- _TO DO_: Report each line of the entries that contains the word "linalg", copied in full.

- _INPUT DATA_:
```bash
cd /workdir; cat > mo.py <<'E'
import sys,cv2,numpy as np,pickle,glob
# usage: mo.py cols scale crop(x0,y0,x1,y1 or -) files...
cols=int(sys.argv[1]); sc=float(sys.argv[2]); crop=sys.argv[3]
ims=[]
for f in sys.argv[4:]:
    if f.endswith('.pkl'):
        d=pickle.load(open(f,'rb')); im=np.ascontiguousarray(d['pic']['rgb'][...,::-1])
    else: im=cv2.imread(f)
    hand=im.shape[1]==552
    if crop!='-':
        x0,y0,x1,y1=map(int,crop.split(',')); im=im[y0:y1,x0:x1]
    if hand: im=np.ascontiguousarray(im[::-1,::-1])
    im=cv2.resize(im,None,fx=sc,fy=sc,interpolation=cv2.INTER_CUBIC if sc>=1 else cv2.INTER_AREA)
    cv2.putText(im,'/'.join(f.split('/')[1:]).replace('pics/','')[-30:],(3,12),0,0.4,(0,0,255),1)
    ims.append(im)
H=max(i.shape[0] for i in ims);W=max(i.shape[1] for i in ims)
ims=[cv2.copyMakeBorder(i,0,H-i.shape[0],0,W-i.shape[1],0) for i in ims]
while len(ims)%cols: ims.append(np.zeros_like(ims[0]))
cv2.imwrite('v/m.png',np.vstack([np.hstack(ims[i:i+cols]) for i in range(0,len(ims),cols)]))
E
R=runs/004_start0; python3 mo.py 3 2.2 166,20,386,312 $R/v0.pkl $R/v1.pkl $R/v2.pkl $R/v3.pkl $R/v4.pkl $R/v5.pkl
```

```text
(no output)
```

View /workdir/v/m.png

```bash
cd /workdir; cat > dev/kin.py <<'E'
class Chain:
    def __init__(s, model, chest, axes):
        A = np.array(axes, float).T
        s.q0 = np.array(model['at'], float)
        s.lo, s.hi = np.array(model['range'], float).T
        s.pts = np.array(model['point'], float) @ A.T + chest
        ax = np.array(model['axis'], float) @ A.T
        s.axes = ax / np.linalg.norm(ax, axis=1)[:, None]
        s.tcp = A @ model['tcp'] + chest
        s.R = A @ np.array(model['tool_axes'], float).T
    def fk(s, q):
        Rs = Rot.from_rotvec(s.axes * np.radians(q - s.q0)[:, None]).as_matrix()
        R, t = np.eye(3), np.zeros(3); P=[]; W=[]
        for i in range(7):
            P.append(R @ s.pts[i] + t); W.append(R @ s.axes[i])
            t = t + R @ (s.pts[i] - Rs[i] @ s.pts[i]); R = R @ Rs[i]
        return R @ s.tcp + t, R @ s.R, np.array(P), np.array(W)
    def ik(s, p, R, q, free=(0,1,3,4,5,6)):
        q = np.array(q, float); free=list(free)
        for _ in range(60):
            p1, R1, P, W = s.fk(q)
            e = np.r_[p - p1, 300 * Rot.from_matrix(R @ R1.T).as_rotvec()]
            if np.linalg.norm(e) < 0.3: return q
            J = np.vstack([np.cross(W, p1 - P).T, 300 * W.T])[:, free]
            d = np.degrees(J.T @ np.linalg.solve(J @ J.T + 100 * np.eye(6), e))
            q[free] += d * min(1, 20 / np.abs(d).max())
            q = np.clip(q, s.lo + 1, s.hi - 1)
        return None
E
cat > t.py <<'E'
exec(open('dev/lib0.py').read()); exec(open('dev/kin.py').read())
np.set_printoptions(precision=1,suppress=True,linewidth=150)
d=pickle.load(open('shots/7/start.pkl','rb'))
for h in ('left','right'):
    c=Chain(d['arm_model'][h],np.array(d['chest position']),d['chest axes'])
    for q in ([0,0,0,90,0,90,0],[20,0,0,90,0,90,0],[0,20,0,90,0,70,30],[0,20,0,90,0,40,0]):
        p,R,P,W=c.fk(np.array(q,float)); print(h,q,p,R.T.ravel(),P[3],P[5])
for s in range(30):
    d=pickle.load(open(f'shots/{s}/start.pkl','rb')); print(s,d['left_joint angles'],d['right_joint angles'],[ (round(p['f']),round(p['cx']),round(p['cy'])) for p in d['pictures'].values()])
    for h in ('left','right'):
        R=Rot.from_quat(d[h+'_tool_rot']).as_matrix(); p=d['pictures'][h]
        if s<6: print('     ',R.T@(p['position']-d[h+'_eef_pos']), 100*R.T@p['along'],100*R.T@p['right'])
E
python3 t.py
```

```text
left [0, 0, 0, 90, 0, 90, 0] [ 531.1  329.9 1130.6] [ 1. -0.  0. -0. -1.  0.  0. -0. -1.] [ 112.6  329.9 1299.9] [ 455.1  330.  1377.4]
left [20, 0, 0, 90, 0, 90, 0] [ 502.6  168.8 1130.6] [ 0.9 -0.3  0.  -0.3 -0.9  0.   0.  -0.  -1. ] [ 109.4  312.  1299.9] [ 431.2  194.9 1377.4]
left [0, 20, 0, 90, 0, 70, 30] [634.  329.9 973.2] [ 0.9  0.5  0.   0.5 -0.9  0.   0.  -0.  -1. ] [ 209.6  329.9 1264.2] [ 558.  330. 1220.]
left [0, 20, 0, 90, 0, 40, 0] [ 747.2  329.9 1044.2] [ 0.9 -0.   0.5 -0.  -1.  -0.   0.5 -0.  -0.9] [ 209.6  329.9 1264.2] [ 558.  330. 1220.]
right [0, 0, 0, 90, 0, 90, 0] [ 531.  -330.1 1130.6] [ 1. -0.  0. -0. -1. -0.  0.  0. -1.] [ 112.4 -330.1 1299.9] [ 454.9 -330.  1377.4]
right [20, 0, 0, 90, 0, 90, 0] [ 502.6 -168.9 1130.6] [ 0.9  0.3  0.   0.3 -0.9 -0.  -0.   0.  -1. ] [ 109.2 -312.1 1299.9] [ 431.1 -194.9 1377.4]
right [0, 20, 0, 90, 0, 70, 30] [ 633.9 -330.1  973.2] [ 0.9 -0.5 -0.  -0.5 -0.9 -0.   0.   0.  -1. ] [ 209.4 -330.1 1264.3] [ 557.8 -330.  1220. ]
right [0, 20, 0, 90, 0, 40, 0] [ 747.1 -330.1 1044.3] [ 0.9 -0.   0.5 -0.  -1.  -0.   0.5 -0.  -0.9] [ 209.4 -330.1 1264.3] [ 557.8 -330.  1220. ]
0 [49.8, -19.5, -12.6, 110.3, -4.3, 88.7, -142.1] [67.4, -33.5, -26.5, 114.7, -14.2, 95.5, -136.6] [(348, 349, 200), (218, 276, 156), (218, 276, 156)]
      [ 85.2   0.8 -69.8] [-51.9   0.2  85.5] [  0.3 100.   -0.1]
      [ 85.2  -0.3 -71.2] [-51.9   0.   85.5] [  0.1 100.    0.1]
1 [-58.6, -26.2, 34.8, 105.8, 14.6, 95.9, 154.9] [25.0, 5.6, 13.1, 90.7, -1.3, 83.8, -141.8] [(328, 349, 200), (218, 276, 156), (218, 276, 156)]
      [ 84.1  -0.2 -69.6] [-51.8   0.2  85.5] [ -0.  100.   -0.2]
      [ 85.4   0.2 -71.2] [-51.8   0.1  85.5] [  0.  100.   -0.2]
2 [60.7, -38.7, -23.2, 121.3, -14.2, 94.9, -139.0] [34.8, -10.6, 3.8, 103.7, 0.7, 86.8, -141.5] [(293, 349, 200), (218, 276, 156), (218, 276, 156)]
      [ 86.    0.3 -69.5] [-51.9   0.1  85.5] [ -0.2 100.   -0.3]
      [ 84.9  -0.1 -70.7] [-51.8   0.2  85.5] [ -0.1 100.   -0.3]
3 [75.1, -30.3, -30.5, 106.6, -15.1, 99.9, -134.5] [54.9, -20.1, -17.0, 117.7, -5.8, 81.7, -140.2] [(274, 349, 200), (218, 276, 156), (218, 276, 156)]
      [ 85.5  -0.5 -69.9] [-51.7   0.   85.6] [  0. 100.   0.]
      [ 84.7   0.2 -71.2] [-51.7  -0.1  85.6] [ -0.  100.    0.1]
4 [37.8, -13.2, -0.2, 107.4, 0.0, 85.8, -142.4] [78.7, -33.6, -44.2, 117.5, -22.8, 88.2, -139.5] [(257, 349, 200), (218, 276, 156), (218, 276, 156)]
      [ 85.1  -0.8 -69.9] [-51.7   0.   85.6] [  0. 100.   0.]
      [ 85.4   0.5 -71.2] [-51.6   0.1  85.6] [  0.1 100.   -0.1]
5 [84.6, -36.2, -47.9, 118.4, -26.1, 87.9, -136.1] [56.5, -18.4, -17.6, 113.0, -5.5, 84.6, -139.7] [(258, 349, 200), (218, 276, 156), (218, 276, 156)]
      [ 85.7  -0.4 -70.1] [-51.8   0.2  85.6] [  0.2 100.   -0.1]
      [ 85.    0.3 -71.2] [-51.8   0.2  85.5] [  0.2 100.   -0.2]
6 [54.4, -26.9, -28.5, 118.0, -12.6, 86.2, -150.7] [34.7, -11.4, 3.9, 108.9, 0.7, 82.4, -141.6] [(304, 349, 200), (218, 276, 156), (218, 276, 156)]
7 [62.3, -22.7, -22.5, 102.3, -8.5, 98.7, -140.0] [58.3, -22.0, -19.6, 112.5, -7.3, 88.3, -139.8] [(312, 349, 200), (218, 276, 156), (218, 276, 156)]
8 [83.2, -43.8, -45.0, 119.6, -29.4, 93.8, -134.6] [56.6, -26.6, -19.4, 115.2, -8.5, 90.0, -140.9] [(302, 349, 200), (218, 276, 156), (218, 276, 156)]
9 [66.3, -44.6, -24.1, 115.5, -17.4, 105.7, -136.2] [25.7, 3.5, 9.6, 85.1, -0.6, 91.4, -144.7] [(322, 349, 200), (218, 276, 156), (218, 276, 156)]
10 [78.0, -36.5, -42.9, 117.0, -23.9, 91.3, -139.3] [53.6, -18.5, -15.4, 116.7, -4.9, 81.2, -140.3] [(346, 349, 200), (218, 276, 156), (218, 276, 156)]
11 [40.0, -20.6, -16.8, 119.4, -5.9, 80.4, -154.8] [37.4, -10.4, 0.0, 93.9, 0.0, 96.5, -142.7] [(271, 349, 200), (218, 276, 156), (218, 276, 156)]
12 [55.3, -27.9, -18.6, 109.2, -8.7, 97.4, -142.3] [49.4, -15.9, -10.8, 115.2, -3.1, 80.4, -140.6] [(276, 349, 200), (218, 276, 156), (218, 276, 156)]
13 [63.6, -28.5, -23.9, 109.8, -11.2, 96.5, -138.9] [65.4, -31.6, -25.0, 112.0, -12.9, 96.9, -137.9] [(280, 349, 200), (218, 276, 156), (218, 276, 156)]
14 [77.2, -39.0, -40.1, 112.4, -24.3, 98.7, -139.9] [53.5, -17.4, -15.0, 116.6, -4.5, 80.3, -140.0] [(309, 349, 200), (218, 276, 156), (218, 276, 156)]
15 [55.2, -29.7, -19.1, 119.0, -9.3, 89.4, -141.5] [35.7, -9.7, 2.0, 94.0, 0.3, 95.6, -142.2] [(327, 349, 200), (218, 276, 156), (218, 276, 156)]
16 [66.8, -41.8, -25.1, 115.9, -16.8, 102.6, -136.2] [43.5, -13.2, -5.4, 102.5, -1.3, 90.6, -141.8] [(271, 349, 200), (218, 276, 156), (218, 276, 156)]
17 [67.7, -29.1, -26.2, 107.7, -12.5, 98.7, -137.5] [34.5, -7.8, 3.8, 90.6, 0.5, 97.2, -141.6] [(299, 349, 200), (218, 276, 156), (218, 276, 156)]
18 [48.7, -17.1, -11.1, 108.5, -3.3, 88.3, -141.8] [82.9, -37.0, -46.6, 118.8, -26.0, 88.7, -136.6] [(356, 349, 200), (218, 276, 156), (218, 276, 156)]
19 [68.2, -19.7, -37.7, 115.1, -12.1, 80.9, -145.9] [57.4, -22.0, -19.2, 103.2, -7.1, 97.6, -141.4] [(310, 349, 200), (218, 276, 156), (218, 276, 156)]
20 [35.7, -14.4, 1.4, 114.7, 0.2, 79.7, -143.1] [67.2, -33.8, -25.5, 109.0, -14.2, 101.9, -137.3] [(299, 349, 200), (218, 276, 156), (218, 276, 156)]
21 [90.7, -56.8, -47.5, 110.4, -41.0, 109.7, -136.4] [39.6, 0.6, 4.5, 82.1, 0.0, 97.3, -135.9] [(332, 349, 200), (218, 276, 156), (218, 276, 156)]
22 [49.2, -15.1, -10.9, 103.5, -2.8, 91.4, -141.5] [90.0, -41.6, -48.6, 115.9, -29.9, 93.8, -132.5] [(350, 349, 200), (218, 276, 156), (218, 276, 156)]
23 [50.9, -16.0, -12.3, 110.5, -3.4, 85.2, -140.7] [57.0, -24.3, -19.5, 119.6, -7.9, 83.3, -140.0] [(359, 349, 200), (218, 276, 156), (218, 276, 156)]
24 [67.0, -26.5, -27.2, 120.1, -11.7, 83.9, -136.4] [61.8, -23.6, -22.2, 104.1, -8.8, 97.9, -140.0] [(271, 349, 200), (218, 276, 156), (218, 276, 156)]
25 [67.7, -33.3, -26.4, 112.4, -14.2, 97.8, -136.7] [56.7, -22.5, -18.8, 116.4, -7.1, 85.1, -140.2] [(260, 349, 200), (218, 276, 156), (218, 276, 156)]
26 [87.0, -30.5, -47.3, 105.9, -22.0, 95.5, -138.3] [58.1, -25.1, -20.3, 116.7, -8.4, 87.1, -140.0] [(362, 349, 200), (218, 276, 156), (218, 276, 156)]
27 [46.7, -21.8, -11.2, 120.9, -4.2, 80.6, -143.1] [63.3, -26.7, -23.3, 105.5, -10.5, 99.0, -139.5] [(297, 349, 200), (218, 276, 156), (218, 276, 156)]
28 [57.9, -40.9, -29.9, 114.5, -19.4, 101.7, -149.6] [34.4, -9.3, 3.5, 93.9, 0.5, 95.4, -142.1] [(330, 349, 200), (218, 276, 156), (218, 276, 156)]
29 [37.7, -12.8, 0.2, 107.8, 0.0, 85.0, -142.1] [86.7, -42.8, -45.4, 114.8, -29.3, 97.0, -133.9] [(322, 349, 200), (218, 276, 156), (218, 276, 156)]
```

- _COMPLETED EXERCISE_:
        s.axes = ax / np.linalg.norm(ax, axis=1)[:, None]
            if np.linalg.norm(e) < 0.3: return q
            d = np.degrees(J.T @ np.linalg.solve(J @ J.T + 100 * np.eye(6), e))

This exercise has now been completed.